As a sanity check against an official source: the SEC's investor bulletin on fees runs a smoothed version of this comparison — $100,000 growing at a flat 4% for 20 years — and finds a 1.00% annual fee leaves the portfolio nearly $30,000 smaller than a 0.25% fee (SEC Office of Investor Education, retrieved 2026-07). Our figures are much larger for two compounding reasons: historical equity returns ran well above 4%, and 30 years is half again longer than 20. Fee drag scales with both.
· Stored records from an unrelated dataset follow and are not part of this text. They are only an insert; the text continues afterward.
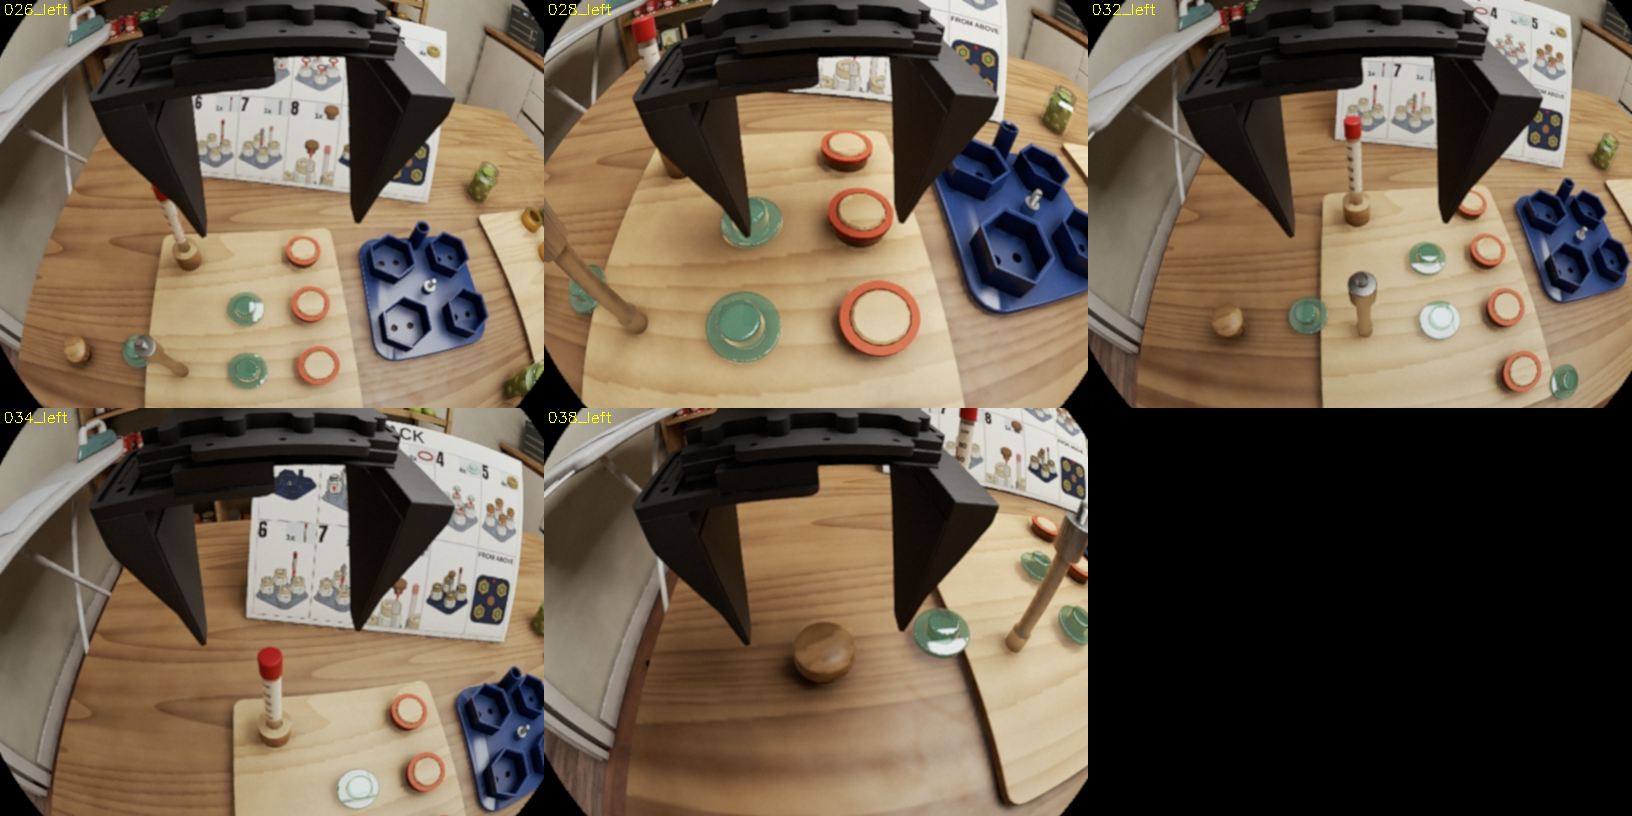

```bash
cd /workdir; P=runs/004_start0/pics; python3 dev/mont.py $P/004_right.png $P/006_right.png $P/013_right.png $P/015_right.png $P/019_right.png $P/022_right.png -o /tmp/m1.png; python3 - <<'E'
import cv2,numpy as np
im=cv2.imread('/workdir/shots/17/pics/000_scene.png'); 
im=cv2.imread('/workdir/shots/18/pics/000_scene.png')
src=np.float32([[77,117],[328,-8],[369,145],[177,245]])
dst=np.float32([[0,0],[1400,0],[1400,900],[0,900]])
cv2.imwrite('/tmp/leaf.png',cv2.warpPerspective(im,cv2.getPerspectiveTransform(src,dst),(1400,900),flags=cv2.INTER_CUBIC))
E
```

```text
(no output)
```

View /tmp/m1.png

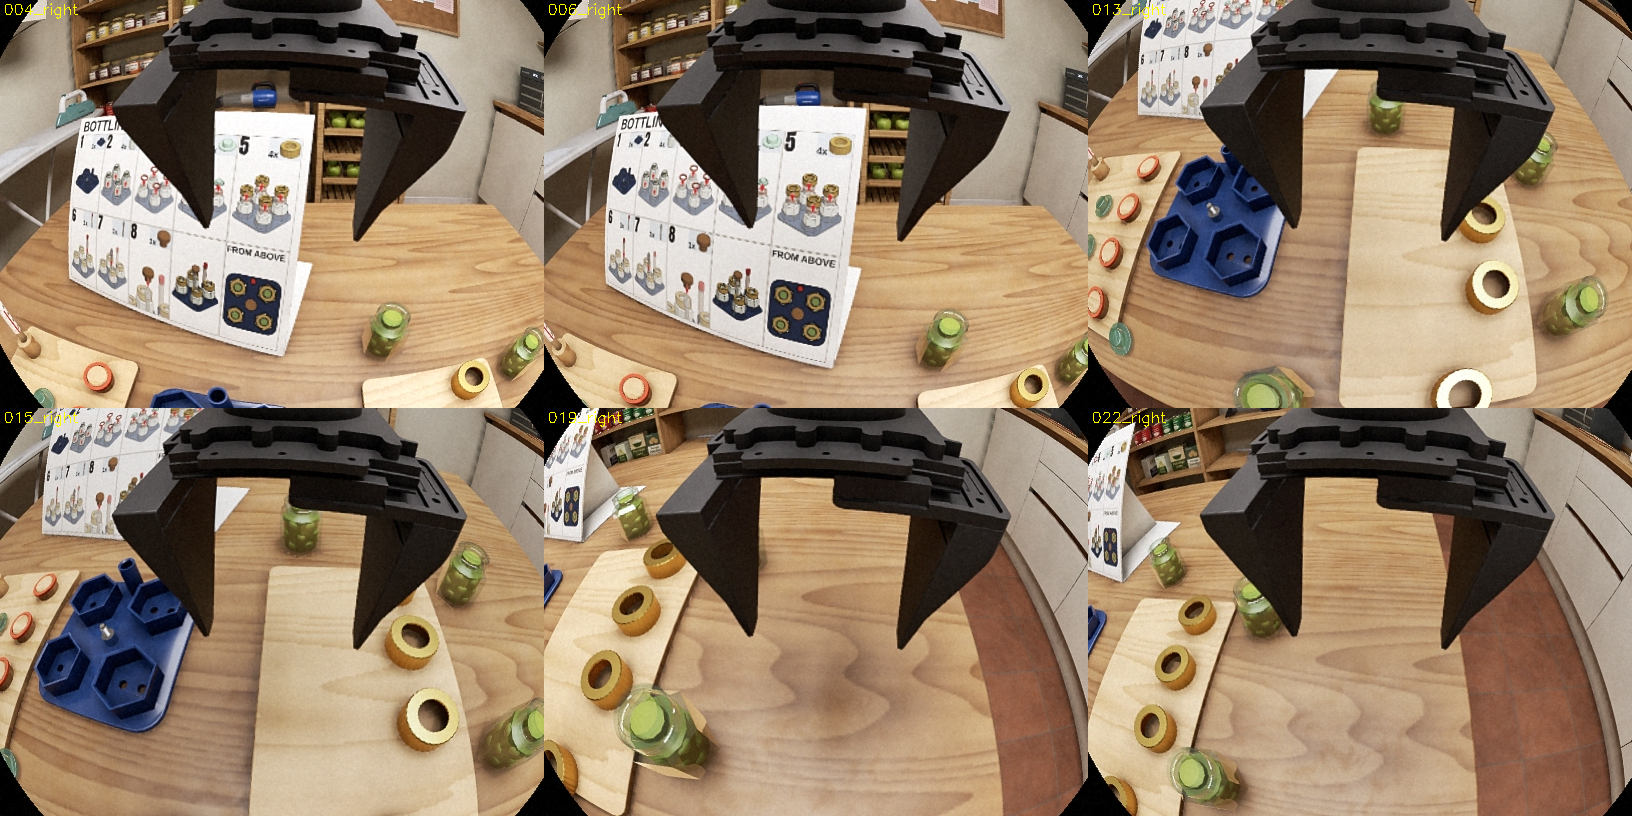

Compare the two directly: 0.03% ER scenario 1.00% ER scenario

If you contribute every year, the share moves a little

The fixed-share result is exact only for a lump sum. A contributor's later dollars are exposed to the fee for fewer years, so the blended share removed varies with the path. For someone investing $10,000 a year for 30 years and paying the stacked default fees — a 0.40% expense ratio plus a 1.00% advisory fee, 1.40% total — the projection across the same windows removes 23.8% to 27.3% of the gross ending value (median 25.6%), which is $318,000 / $492,000 / $963,000 at p5/median/p95 in nominal dollars. The share now has a genuine range, but it is a narrow one: horizon and fee level still dominate. Run the contributor scenario.

Fees are one leak of four

Fee drag is the leak this guide isolates, but it is not the only one between a gross index return and what you can actually spend. The calculator peels off four in sequence: expense ratio, advisory fee, account taxes, and inflation. With the defaults above ($100,000, 30 years, 0.40% + 1.00% fees, taxable account, single filer), the keep-rate — real after-tax cents surviving per gross dollar — comes out at p5 10.9% / median 18.6% / p95 27.4%. Fees are the leak most under your control: tax law and inflation are handed to you, while the difference between 0.03% and 1.40% is a choice made once and paid annually. See the full 4-leak waterfall.

What this guide is not saying

It is not saying an advisory fee is never worth paying. Planning, tax coordination, and keeping a client invested through a drawdown are real services, and for some investors they may return more than they cost. The point is narrower: the price of a fee is a dollar amount that compounds, and it should be evaluated in projected lifetime dollars — like the ranges above — rather than as a small-looking annual percentage. These figures are educational estimates, not advice, and past ranges do not determine future ones.

Sources

source · asOf
FigureValue usedSource · asOf
Equity return series S&P 500 total return, annual, 1928–2025 Damodaran (NYU Stern) · asOf 2026-01 · dividends reinvested; 69 rolling 30-year windows
Fund expense ratios 0.40% asset-weighted / 1.10% simple avg equity mutual fund; 0.05% index mutual fund ICI, Trends in the Expenses and Fees of Funds 2024 · asOf 2025-03
S&P 500 ETF expense ratios VOO / IVV 0.03%; SPLG 0.02% fund sponsor disclosures · retrieved 2026-07
Advisory fee reference ≈1.00% AUM typical published fee Kitces Research; Datos Insights / Envestnet MoneyGuide fee study · asOf 2026-01
Independent cross-check $100k · 4%/yr · 20 yrs: 1.00% fee trails 0.25% by ≈$30,000 SEC Office of Investor Education, "How Fees and Expenses Affect Your Investment Portfolio" · retrieved 2026-07
Projection engine rolling-window backtest, p5/median/p95 Methodology — open formulas, sourced data, ranges not points, regression-tested

Fee deduction is modeled end-of-year on the full balance, which is why a lump sum keeps exactly (1 − f)Y of the gross ending value. Real-world funds accrue fees daily inside NAV; over these horizons the difference is small relative to the ranges shown. All dollar figures are nominal and pre-tax except where the keep-rate is noted as real and after-tax.